Any recommendations from this selection?

The Orange/Women's Prize was won in 1999 by Suzanne Berne for A Crime in the Neighbourhood. Once again, its shortlist had no overlap with the Booker's.

Context

In 1999:

  • Boris Yeltsin resigns as Russian President on Dec 31st, leaving PM Vladimir Putin as acting President

  • Columbine High School massacre

  • Establishment of the Euro currency on 1st Jan

  • Bill Clinton acquitted in impeachment proceedings

  • Official opening of Scottish Parliament

  • Nail bombings by neo-Nazi David Copeland target minorities in London

  • TV presenter Jill Dando shot dead in London

  • East Timor votes for independence from Indonesia in a referendum

  • Australians vote against replacement of the Queen with a President to make the country a republic

  • Sovereignty of Macau transferred from Portugal to China after 442 years

  • Far right conspiracy theorist Alex Jones creates InfoWars

  • Debut of peer-to-peer music download service Napster

  • Tracy Chevalier, Girl With a Pearl Earring

  • Joanne Harris, Chocolat

  • Tony Parsons, Man and Boy

  • Julia Donaldson, The Gruffalo

  • Star Wars: The Phantom Menace

  • The Matrix

  • The Sixth Sense

  • Notting Hill

  • Eminem, The Slim Shady LP

  • Dr Dre, 2001

  • Moby, Play

  • Destiny's Child, The Writing's on the Wall

  • The Magnetic Fields, 69 Love Songs

Life Lessons

  • I’m not even going to attempt this one, I’m afraid…

Score

9.5

Up there with the best.
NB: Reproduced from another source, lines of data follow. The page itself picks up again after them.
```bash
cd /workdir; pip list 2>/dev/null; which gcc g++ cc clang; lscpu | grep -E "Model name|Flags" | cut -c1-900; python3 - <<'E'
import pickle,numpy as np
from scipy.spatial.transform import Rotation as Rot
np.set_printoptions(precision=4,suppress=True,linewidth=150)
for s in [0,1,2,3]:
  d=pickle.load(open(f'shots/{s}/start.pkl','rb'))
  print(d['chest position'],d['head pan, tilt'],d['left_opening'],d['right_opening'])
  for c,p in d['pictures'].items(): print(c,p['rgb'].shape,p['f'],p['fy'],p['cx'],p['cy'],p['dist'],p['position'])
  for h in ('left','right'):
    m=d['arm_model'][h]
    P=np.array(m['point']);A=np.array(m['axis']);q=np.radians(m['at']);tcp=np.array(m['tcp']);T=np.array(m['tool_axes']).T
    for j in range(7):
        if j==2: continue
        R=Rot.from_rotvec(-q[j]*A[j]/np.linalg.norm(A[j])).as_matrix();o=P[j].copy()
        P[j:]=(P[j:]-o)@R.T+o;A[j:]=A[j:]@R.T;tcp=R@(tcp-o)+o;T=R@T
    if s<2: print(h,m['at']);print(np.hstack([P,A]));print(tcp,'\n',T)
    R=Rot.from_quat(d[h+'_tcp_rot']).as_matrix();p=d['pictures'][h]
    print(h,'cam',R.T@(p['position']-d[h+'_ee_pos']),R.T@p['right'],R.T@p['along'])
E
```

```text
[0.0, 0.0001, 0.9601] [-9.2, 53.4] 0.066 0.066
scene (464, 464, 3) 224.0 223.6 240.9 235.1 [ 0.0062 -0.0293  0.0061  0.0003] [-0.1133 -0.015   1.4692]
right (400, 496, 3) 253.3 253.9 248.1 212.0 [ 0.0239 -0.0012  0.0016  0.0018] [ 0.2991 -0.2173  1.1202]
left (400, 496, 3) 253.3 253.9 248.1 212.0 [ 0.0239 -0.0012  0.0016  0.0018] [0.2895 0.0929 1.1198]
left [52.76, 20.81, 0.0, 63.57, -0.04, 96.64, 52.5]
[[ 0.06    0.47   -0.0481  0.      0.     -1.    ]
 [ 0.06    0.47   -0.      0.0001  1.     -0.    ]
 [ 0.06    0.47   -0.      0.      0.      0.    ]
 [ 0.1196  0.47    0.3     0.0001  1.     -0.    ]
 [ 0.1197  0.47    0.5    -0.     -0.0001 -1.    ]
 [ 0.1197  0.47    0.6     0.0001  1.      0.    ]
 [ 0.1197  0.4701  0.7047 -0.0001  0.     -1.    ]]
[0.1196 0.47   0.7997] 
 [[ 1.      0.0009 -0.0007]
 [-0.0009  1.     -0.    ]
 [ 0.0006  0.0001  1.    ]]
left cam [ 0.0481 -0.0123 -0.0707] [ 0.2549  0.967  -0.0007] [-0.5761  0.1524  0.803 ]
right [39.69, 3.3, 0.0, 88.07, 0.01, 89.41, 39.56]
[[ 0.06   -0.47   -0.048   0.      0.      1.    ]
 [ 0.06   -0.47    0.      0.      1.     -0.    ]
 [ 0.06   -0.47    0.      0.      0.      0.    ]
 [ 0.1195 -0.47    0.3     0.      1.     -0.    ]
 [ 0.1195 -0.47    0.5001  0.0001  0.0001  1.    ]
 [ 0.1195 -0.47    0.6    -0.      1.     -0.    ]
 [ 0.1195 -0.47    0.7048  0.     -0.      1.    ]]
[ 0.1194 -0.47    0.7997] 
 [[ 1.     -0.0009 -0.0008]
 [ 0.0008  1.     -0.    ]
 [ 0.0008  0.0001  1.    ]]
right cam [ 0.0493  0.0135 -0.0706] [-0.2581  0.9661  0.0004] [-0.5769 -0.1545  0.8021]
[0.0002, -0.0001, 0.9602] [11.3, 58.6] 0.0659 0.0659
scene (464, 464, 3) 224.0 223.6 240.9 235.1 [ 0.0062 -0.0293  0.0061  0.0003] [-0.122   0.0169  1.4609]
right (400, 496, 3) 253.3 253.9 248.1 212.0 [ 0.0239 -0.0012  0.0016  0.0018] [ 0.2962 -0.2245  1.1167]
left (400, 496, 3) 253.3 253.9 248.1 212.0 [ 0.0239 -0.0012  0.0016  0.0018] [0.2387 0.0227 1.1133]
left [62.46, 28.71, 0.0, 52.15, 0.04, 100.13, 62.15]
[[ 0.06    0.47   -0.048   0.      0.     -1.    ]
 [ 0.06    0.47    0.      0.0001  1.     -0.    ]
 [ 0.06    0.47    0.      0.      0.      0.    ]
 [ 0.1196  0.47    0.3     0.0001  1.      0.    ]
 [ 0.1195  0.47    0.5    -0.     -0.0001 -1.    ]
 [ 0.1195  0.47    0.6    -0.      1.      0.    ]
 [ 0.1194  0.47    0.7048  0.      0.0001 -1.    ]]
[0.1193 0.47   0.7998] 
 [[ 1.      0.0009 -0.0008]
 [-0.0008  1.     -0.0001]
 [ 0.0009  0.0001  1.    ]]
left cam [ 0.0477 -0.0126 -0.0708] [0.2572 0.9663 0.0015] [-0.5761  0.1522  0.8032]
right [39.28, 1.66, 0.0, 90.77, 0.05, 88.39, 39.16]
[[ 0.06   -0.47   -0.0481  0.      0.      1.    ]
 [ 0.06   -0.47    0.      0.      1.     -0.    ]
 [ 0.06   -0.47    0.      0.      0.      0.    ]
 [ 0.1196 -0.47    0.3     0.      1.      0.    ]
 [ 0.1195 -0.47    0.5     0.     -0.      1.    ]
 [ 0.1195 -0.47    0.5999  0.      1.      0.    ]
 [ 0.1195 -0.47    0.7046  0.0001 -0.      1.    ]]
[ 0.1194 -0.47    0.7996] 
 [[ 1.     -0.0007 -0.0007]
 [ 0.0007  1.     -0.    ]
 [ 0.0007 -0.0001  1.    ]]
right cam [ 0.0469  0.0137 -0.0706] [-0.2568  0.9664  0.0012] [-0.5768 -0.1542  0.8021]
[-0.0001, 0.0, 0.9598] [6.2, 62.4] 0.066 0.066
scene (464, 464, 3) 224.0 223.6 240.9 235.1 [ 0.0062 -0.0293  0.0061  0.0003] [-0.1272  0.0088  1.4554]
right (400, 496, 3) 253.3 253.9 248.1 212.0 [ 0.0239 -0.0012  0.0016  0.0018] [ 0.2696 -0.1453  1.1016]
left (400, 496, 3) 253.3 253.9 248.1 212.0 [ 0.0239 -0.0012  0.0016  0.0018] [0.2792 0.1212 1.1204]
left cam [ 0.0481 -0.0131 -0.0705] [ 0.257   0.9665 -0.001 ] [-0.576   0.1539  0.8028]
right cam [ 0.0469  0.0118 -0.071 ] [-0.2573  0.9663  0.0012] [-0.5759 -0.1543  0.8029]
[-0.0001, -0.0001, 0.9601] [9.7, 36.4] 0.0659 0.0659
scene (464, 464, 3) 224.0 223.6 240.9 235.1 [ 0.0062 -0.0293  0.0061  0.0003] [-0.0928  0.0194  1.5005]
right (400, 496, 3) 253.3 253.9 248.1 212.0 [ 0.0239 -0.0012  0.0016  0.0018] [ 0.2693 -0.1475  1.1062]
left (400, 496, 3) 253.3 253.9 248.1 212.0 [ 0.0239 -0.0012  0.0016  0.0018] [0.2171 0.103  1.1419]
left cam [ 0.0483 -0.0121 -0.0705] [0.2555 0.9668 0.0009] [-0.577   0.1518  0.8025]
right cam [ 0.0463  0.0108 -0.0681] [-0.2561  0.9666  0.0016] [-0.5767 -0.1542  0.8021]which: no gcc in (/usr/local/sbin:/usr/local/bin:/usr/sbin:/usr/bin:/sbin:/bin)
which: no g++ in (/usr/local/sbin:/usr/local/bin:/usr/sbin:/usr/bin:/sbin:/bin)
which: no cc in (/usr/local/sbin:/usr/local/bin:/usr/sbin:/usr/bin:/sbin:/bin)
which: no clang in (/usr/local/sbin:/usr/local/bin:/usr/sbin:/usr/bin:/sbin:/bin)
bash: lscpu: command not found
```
Page-turning, compelling, rich and sparse at the same time.



Ranking to date:

  1. The Remains of the Day - Kazuo Ishiguro (1989) - 9.5

  2. Midnight’s Children - Salman Rushdie (1981) - 9.5

  3. Disgrace - J. M. Coetzee (1999) - 9.5

  4. Moon Tiger - Penelope Lively (1987) - 9

  5. Sacred Hunger - Barry Unsworth (1992) - 9

  6. Oscar & Lucinda - Peter Carey (1988) - 9

  7. The Sea, The Sea - Iris Murdoch (1978) - 9

  8. Life & Times of Michael K. - J. M. Coetzee (1983) - 9

  9. The God of Small Things - Arundhati Roy (1997) - 9

  10. Schindler’s Ark - Thomas Keneally (1982) - 9

  11. The Bone People - Keri Hulme (1985) - 8.5

  12. How Late it Was, How Late - James Kelman (1994) - 8.5

  13. Troubles - J.G. Farrell (1970, "Lost Booker") - 8.5

  14. Possession - A. S. Byatt (1990) - 8

  15. Saville - David Storey (1976) - 8

  16. The Siege of Krishnapur - J.G. Farrell (1973) - 8

  17. The English Patient - Michael Ondaatje (1992) - 7.5

  18. Rites of Passage - William Golding (1980) - 7.5

  19. Offshore - Penelope Fitzgerald (1979) - 7.5

  20. Last Orders - Graham Swift (1996) - 7

  21. The Elected Member - Bernice Rubens (1970) - 7

  22. The Conservationist - Nadine Gordimer (1974) - 7

  23. Holiday - Stanley Middleton (1974) - 7

  24. Heat & Dust - Ruth Prawer Jhabvala (1975) - 6.5

  25. In a Free State* - V.S. Naipaul (1971) - 6.5

  26. Paddy Clarke Ha Ha Ha - Roddy Doyle (1993) - 6

  27. G. - John Berger (1972) - 6

  28. The Famished Road - Ben Okri (1991) - 6

  29. Something to Answer For - P. H. Newby (1969) - 5.5

  30. The Ghost Road** - Pat Barker (1995) - 5.5

  31. Staying On - Paul Scott (1977) - 5

  32. Amsterdam - Ian McEwan (1998) - 5

  33. Hotel du Lac - Anita Brookner (1984) - 4.5

  34. The Old Devils - Kingsley Amis (1986) - 4

*Read in later condensed edition.
**Third part of a trilogy of which I hadn’t read pts 1&2


Next up

I’ll be taking another week off and recapping my thoughts on the 90s Booker winners. After that, it’s into a new millennium with Margaret Atwood’s first winner, The Blind Assassin.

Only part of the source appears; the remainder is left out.